Tuesday, December 09, 2008

Public Deficits

Charles Bagli reports this morning in the NY Times on the questionable-and shifting-nature of the Yankee Stadium deal-with the city agreeing to a new bond offering as costs continue to rise: "With opening day for the city’s two newest baseball stadiums only four months away, the price tag for taxpayers continues to rise.The Bloomberg administration has issued fresh estimates for utility work, lighting and the cost of replacing the parks and ball fields that once stood where the new stadium for the Yankees is being erected.The city also plans to issue $341.2 million in additional tax-exempt bonds on behalf of the Yankees and Mets to complete the stadiums, whose combined cost is about $2.2 billion."

It's a good thing we're not in a recession, or experiencing a massive budget shortfall, or all of this might be considered serious: "The city and the state are also investing more than $660 million in parks, garages and transportation improvements around the stadiums and are providing the teams with an estimated $500 million in tax breaks related to construction materials and other items. The city had planned to issue a public notice of the latest bond offering and a required public hearing on Monday but decided to wait at least a week until it completed a cost-benefit analysis. With public costs mounting, critics of the deals say the city will be hard pressed to demonstrate that the economic benefits of the stadium projects outweigh the cost to taxpayers."

First decide to do the offering, and then conduct a cost benefit analysis? Maybe the city can get AKRF to do the work? At least it's good to know that Fiscal Mike is our mayor-someone who knows where the buck is-and stops: "Mayor Michael R. Bloomberg has insisted that the city will earn a profit on its investment. And based on the city’s 2006 cost-benefit analysis of Yankee Stadium, the city would earn a net return of slightly more than $40 million over the bonds’ life. Since then, however, project costs have swelled considerably. For instance, the city says it will cost $194.7 million to replace Macombs Dam Park and the ball fields now covered by the new Yankee Stadium on 161st Street, up 50 percent from the 2006 estimate of $129.2 million."

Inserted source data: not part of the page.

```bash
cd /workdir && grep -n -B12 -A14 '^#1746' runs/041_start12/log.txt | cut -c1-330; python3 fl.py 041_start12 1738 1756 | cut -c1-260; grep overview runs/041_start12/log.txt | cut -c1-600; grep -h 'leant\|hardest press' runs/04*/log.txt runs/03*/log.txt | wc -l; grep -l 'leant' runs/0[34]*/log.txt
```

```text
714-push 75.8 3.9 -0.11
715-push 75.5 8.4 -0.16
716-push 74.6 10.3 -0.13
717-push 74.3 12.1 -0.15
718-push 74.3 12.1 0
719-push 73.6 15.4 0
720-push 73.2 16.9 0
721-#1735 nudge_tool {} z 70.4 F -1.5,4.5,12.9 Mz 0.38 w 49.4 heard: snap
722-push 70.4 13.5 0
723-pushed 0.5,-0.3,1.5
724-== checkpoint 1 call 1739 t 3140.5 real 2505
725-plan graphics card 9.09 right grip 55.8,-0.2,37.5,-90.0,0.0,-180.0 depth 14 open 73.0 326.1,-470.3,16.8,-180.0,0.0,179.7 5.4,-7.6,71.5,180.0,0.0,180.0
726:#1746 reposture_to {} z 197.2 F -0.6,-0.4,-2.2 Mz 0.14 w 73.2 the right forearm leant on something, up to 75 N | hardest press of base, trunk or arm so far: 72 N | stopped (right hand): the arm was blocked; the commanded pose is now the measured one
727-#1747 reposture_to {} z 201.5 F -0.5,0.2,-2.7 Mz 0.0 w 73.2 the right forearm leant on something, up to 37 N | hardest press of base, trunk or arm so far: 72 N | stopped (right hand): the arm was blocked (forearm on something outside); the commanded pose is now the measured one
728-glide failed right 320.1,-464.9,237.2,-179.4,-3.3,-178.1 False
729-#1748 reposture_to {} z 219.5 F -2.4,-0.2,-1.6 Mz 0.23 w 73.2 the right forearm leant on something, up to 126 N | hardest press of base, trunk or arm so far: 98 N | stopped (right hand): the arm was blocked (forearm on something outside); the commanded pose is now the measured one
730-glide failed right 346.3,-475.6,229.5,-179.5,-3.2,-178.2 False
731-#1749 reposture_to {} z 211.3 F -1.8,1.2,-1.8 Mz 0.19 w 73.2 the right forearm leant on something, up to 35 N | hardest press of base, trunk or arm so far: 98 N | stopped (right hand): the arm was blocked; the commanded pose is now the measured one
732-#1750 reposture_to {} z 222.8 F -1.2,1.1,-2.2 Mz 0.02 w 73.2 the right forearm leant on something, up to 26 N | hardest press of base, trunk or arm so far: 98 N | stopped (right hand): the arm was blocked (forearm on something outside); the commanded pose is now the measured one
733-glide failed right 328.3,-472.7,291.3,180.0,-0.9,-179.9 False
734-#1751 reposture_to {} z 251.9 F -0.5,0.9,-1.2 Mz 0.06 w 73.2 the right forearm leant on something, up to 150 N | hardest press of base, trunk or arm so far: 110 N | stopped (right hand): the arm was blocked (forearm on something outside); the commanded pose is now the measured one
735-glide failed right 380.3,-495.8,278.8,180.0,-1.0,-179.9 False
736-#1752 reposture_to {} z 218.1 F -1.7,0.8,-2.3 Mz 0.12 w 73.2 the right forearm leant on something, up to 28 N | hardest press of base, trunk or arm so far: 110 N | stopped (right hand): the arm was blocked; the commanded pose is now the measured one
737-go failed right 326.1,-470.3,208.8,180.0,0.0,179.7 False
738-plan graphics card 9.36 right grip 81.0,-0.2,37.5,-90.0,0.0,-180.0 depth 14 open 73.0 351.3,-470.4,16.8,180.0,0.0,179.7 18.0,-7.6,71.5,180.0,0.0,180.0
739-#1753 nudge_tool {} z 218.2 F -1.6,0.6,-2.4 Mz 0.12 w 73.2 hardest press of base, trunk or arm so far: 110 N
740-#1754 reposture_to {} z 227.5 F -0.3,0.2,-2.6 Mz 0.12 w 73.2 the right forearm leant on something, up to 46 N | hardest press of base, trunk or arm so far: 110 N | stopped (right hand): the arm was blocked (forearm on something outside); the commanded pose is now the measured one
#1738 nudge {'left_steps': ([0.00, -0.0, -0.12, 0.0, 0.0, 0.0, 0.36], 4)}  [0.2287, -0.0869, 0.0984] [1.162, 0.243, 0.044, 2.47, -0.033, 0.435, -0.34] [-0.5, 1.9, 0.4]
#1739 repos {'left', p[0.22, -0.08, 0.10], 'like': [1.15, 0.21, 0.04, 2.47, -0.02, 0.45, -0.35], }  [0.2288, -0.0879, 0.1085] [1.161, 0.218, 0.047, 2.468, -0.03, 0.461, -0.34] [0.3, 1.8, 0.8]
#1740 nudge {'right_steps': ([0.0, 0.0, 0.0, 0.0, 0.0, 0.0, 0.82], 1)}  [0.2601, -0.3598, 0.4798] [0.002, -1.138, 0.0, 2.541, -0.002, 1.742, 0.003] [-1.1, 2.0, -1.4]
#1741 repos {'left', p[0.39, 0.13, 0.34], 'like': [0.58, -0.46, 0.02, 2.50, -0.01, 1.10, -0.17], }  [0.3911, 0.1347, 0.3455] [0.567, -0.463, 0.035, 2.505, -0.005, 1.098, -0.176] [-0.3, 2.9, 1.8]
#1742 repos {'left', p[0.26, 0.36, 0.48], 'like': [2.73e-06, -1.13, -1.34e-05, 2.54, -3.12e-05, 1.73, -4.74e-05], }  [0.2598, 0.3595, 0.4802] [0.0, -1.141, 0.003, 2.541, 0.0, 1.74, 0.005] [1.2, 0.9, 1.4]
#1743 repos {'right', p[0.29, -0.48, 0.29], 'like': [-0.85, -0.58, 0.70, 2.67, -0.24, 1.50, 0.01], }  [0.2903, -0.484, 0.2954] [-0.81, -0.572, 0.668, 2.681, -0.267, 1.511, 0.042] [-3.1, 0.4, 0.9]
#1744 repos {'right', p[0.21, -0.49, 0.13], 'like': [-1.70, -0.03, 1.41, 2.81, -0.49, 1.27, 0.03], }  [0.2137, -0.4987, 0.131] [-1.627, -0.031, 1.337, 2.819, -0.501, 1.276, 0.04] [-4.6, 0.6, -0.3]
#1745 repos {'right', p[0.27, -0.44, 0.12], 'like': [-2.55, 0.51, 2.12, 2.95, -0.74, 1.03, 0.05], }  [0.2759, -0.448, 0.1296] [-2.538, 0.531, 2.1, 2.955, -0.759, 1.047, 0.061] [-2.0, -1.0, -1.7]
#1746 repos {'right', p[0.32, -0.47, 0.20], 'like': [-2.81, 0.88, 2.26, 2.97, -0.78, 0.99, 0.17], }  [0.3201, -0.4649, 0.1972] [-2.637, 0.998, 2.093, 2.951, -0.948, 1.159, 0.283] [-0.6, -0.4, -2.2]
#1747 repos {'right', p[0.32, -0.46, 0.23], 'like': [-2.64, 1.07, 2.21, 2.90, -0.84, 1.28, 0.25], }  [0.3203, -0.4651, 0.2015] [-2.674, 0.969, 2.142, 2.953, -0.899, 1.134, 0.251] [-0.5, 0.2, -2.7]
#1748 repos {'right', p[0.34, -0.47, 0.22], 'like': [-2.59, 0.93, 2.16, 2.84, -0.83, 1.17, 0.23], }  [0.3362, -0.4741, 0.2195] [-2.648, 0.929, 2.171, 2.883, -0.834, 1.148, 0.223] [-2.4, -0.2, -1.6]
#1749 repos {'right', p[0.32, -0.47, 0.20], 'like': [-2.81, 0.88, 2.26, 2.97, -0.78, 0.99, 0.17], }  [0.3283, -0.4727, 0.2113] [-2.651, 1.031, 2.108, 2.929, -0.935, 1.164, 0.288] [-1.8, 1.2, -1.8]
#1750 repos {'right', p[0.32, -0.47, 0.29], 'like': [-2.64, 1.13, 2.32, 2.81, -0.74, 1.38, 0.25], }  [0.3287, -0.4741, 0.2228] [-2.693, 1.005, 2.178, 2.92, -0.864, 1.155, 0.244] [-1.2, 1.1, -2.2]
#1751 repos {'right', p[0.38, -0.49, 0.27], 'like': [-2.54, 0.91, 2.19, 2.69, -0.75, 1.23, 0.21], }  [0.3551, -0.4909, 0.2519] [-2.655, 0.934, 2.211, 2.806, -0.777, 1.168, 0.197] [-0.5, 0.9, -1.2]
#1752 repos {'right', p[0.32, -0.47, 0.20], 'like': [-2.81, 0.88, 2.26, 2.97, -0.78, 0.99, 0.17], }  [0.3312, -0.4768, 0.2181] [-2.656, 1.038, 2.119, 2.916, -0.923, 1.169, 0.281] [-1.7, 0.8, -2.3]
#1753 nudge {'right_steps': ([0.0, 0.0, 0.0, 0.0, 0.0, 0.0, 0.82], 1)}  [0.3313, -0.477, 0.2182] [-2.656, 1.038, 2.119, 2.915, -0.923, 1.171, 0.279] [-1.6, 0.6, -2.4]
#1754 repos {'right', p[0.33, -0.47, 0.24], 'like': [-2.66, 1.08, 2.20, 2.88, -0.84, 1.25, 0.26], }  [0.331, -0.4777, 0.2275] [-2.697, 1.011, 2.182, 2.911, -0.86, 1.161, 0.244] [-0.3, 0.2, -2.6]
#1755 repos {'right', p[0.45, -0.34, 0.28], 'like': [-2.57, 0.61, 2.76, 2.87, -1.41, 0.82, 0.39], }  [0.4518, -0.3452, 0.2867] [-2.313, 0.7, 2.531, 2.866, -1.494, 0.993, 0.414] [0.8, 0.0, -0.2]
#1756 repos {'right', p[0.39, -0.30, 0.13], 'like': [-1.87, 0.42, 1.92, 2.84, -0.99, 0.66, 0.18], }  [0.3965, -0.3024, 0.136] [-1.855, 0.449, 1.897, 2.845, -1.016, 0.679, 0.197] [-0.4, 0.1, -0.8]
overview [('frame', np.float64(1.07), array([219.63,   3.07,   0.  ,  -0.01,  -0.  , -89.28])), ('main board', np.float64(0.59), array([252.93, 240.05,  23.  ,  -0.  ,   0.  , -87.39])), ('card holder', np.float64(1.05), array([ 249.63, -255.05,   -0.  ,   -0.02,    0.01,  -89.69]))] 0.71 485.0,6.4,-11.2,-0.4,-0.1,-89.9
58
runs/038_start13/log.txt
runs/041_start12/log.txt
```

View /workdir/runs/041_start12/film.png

This is, however, no surprise to our friends at Good Jobs, New York-persistent critics of the deal from the get go-as we see in the editorial written last month for the NY Daily News: "In a recent column, Seth Pinsky, president of the city Economic Development Corp., led Bronx Boro News readers to believe that the new Yankee Stadium going up across the street from the current stadium is a gold mine for the community. Anyone questioning the project wasn't "in his or her right mind," he wrote. Sadly, Pinsky's arguments are just the city's latest whitewash. It's the Yankees that are mining the gold - at taxpayer expense."

With the city's mounting deficits-with huge cuts in some services on the way-we are once again confronted with evidence that Mike Bloomberg is simply not the man, or the mayor, he pretends-or wants us to believe-he is. The Yankee Stadium deal underscores the extent to which Bloomberg is a big ticket kind of mayor; promoting the large and grandiose at the expense of shrewd governance and accountability to the city's tax payers.